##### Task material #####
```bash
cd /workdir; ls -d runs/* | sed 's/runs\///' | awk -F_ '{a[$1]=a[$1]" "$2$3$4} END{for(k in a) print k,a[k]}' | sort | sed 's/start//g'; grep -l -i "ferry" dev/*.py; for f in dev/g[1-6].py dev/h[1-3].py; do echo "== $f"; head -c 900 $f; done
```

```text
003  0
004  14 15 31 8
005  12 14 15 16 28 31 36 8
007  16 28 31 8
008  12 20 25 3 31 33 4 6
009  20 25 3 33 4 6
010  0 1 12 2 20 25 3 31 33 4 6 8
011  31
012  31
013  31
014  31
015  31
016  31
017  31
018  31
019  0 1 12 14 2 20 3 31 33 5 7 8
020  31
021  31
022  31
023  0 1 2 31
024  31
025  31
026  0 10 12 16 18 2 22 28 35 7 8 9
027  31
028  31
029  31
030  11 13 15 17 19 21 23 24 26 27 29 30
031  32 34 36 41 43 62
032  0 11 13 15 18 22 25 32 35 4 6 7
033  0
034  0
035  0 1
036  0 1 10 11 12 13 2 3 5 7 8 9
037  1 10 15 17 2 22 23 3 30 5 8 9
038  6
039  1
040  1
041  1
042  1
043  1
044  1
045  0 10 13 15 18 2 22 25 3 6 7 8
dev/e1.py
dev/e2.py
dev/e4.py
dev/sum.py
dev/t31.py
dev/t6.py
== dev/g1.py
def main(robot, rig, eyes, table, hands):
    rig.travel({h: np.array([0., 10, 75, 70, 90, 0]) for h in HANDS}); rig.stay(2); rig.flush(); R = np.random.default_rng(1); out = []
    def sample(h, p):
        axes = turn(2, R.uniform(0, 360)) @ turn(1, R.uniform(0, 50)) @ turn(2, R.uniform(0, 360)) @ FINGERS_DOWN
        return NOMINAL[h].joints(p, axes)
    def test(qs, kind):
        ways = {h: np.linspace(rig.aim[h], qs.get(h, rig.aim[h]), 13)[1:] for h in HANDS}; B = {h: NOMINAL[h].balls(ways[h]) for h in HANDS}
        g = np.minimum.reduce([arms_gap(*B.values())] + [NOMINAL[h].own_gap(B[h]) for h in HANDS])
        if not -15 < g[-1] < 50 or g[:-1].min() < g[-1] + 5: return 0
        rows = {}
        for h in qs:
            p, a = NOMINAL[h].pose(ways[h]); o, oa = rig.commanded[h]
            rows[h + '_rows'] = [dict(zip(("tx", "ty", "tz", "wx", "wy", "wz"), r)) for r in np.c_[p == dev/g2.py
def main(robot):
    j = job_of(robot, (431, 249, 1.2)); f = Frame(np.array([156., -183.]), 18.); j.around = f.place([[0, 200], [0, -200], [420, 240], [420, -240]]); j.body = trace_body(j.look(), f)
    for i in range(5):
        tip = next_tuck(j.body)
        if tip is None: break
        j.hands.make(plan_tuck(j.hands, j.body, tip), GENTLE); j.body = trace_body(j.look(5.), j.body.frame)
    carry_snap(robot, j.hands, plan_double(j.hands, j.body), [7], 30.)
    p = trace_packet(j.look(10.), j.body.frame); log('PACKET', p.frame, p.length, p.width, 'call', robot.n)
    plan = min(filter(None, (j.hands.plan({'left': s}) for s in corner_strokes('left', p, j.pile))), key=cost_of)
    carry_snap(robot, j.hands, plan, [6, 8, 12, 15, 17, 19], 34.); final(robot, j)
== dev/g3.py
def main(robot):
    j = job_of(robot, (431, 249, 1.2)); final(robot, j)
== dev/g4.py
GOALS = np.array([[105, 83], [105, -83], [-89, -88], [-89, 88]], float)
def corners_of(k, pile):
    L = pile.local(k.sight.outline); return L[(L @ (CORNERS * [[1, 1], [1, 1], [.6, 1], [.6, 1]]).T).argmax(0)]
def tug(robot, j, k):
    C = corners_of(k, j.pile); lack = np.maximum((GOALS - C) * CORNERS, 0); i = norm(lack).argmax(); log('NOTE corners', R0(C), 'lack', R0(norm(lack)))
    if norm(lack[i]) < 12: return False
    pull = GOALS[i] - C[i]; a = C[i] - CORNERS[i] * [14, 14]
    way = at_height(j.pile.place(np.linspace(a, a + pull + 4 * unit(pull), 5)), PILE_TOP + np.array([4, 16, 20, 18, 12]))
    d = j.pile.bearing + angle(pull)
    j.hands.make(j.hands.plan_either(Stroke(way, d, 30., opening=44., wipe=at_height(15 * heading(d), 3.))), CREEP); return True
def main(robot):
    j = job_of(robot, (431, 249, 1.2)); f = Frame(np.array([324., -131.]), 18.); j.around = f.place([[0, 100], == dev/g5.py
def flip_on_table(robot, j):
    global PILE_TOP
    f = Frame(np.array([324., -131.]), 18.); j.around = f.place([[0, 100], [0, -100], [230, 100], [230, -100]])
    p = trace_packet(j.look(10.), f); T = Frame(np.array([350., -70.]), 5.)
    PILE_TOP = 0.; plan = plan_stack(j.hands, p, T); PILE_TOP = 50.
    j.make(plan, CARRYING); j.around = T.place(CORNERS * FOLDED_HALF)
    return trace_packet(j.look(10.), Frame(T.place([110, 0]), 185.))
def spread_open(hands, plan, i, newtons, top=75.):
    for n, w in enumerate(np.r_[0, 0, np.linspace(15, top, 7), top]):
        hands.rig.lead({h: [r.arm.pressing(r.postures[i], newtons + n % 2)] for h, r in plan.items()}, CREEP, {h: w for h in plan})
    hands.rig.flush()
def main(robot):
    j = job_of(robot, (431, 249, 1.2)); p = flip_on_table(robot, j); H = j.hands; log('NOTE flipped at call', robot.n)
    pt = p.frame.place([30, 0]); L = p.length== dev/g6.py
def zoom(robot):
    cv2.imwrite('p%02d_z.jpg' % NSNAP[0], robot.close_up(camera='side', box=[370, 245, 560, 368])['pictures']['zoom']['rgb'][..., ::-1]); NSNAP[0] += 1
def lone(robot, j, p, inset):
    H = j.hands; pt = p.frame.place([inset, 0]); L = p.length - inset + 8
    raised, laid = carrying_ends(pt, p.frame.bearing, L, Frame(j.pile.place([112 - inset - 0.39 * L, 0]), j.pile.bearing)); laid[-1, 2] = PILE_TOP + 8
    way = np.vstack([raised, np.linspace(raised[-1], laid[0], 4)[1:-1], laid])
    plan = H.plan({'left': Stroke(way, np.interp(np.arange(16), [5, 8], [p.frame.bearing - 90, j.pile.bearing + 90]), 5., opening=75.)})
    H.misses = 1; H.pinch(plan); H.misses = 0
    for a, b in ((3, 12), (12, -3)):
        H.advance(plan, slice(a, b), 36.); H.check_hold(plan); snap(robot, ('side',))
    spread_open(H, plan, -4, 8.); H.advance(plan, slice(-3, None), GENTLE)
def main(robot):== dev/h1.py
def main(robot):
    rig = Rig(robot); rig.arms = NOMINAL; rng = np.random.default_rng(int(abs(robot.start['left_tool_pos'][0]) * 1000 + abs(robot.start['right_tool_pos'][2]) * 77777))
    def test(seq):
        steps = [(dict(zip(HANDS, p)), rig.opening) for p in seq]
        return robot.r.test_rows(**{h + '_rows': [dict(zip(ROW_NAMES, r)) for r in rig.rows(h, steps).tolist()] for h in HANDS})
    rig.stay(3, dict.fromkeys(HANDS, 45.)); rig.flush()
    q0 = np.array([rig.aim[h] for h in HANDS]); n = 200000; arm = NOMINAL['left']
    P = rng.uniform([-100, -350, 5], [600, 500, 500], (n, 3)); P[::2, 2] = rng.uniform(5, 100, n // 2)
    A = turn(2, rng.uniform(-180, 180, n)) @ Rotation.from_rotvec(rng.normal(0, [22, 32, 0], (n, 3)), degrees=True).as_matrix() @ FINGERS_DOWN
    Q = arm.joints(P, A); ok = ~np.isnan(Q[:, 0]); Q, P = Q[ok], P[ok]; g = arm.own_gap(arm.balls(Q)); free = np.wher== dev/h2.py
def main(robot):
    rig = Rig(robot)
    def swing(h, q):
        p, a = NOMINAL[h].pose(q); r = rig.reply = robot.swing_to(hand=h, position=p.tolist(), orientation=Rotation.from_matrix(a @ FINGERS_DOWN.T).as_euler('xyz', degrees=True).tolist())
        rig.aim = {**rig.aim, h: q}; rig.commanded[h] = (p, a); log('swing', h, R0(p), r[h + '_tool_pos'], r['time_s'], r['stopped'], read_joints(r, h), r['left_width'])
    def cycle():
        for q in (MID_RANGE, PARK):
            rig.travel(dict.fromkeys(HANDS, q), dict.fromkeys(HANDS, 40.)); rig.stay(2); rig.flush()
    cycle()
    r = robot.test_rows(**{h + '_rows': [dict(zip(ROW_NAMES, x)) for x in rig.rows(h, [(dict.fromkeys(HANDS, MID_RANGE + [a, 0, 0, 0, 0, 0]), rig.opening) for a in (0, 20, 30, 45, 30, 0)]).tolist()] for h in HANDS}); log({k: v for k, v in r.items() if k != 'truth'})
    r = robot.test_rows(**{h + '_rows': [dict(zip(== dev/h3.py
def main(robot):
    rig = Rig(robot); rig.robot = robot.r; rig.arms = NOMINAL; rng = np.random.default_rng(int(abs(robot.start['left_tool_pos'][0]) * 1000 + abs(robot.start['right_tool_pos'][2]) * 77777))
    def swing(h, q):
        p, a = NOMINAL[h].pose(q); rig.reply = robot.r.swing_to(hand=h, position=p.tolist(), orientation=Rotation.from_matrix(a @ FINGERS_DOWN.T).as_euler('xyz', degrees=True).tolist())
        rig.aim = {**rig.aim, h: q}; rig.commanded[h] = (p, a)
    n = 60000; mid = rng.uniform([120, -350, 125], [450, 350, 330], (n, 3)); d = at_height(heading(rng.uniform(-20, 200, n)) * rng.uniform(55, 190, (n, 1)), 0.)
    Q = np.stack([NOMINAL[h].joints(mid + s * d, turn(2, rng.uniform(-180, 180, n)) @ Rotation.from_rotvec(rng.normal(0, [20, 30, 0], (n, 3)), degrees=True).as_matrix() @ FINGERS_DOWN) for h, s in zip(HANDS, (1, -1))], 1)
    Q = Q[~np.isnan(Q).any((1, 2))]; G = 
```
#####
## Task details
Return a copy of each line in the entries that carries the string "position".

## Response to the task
        p, a = NOMINAL[h].pose(q); r = rig.reply = robot.swing_to(hand=h, position=p.tolist(), orientation=Rotation.from_matrix(a @ FINGERS_DOWN.T).as_euler('xyz', degrees=True).tolist())
        p, a = NOMINAL[h].pose(q); rig.reply = robot.r.swing_to(hand=h, position=p.tolist(), orientation=Rotation.from_matrix(a @ FINGERS_DOWN.T).as_euler('xyz', degrees=True).tolist())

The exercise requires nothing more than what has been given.